Project number: 2010-724
Project Status:
Budget expenditure: $0.00
Principal Investigator: Anthony Koutoulis
Organisation: University of Tasmania (UTAS)
Project start/end date: 30 Apr 2010 - 31 May 2013


The Australian oyster industry is worth $89 million and is the 4th largest aquaculture sector in the country. Of the ~8,500 tons of pacific oysters produced annually, 20-30% are spawnless triploids. With such a large and expanding share of the market it is critical for hatcheries to develop a better understanding of sustainable breeding principles in polyploid oysters. Inbreeding and ways to improve genetics are among a vast array of unknown areas in polyploid oysters. Addressing these issues will provide long term security for the supply of triploid oyster seed to growers around Australia and in the longer term increase profitability via increased production opportunity, growth rate and product quality. As such the project is relevant to the objective of Program 1 - Breeding for Profit.

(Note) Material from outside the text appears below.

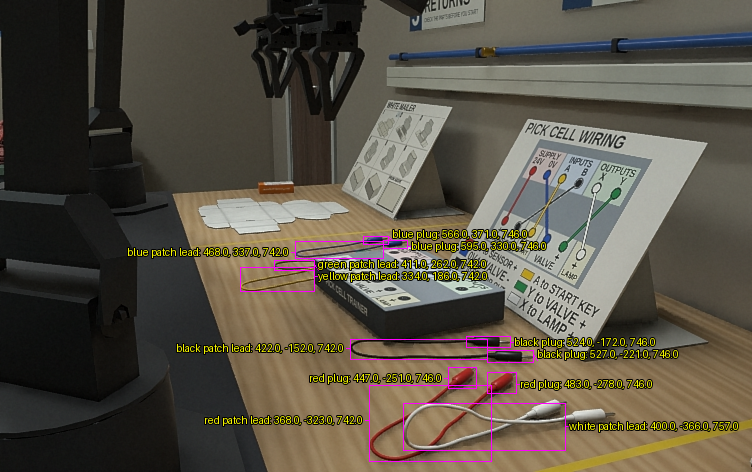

This work will form the basis to develop the first industry based breeding model to maintain a sustainable population of tetraploid oysters. In addition to this, the project will for the first time provide a model for genetic improvement in triploid oysters and this will yield greater productivity for the industry. Currently, genetic improvement in diploid oysters is fast outpacing that of triploid and this gap could be a risk for the industry in the future. While there are several breeding models available for diploid oysters and other aquaculture species, these do not account for the added genetic complexity of tetraploid oysters. This work addresses the knowledge gap between diploid and triploid oysters to effectively manage and improve polyploid oysters.

Final report

ISBN: 978-1-925982-82-4
Author: Penny Alison Miller
Final Report • 2013-06-01 • 1.28 MB


The commercial production of triploid Pacific Oysters (Crassostrea gigas) has grown rapidly in recent years. There is now a push to move away from commonly used mass spawning techniques towards single pair cross selective breeding programs in an effort to improve growth and disease resistance within the triploid product. Before this can be achieved, there is a need to understand some of the fundamental genetics behind polyploid production and to develop molecular tools and techniques that can be used in establishing breeding programs.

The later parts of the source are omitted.